AS SMALL kids we loved it when a circus came to town and when the Dandenong Agricultural Society staged its annual show.
On this particular day, we were sitting with some of my brother Nipper’s mates on the edge of the empty produce market stalls in Clow Street, lamenting the fact that we did not have the money to gain admittance into the showgrounds where the show was in full swing.
At that moment Spiv, one of the bigger kids from Dandy West, came past on his way back to the show.
He was called Spiv because when a circus or carnival came to town he could always talk himself into a paid job or a part in the show, or get something for nothing.
He stopped, looked at the glum faces and said: “What the bloody hell’s wrong with you lot?”
On getting the sad story, he said: “Why don’t you go up to the side of the fence of the showground, opposite the loading ramps of the calf and sheep pens?
“There’s a hole under the fence where some kids got into the show earlier this morning.”
And with that, off he went to continue with his job at the show.
With renewed spirits we walked up the roadway between the two markets and the showground and found the hole.
It was near a large pair of gates in the high corrugated iron fence and beneath the red gum plank baseboard.
It had obviously been dug by a dog getting in or out of the showgrounds.
One of the kids who came from Dandy West and always seemed to wear a brown checked overcoat, rushed up to the hole and dived in head first and became wedged under the fence with his face in the dirt.
Nipper, Tommo and Spidgy grabbed his legs and dragged him yelling and moaning from the hole, leaving him spitting dirt and laying in the gutter by the roadside.
The sounds of the show could clearly be heard from outside the fence.
Mr Williams was announcing over the public address system what horses and riders were going over the jumps course.
The more we heard these sounds the more urgent our need to get into the show became.
One of the kids suggested he could run home to Dandy West and get his old man’s spade to enlarge the hole but Buck or someone said: “You bloody idiot. By the time you do that the show will be over.”
Another kid got a small piece of gum tree branch and started to dig the hole wider, but the ground was too hard and the stick kept breaking.
Spidgy sneeringly said: “Shit! My ferret could dig faster than that.”
For those still clustered around the prospective entry hole to the show, this access was becoming desperate.
I suggested that it may be easier to get through the hole by lying on our backs and wriggling through with our arms by our sides then once we got through to sort of jack-knife under the fence.

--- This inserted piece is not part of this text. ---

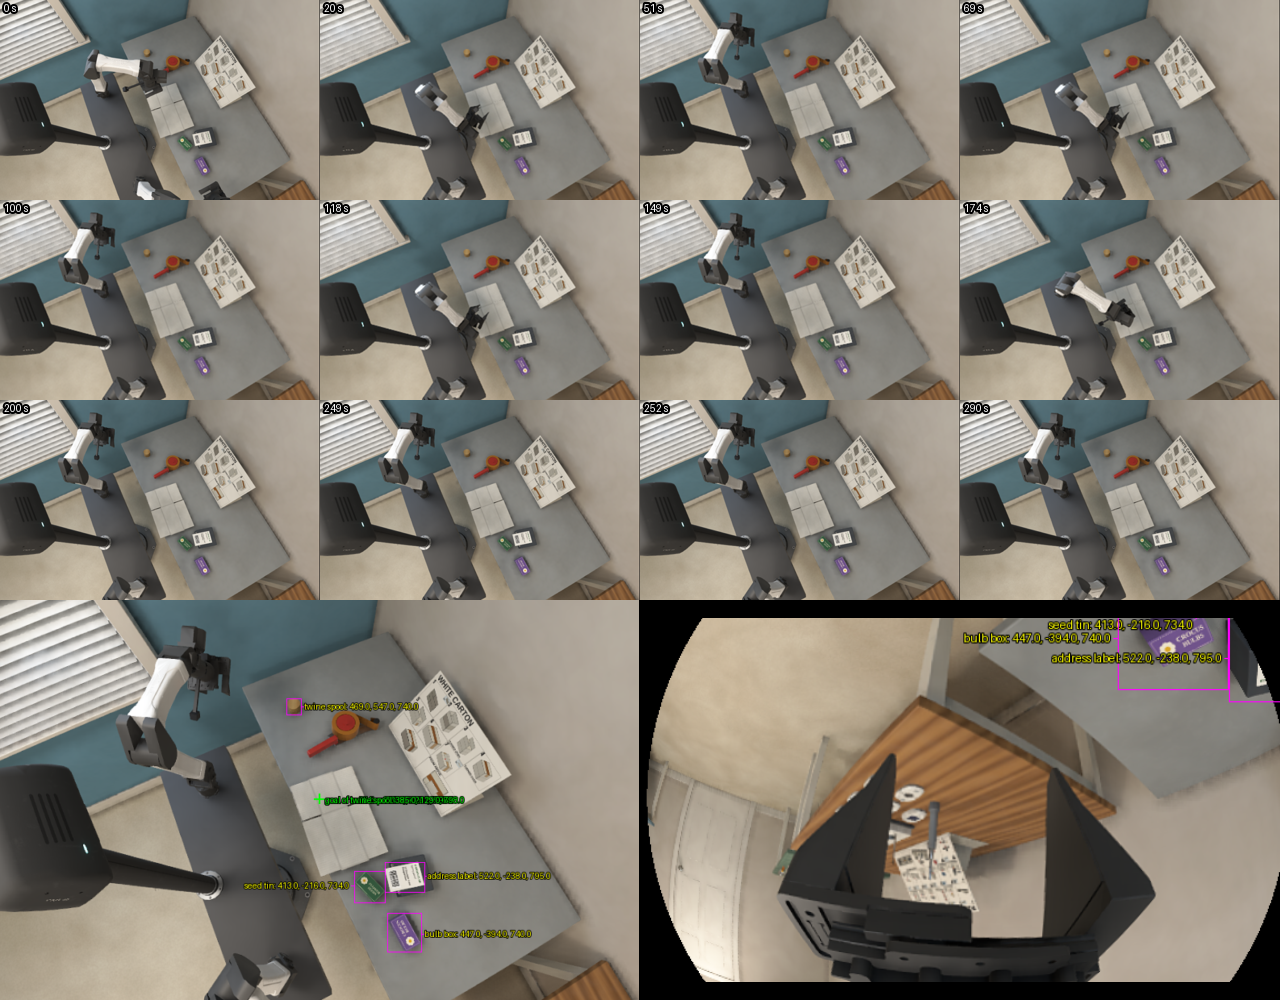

Nipper, on hearing this reverse-entry idea, was the first one up to the hole.
There was a sublime expectant hush that came over the group as we waited for that spindly pair of legs to vanish under the fence.
Suddenly the moment was shattered by a shrill panicky yell from Nipper.
He wriggled back out of the hole with the speed of a tiger snake that he just been whacked with a piece of number eight fencing wire.
At the same time someone inside the show ground banged loudly against the double gates and as the yell still echoed and gates rattled one of the kids panicked and screamed: “Shit, they’re onto us. They’re coming out the gates.”
In panic, we took off at great speed and did not stop until we reached the bridge over the open drain in McCrae Street.
We all listened intently as Nipper told us what had happened on the other side of the fence.
He said he had just pulled his arms through the hole and was reaching to pull himself up when both his hands were seized by two large black hands and he found himself staring up into the bearded leering face of a savage jungle head-hunter who was trying to drag him out of the hole.
We all listened in amazement and Bricky suggested it was probably someone from one of the sideshow tents trying to frighten him.
“Pig’s arse. I know a bloody head-hunter when I see one,” Nipper said.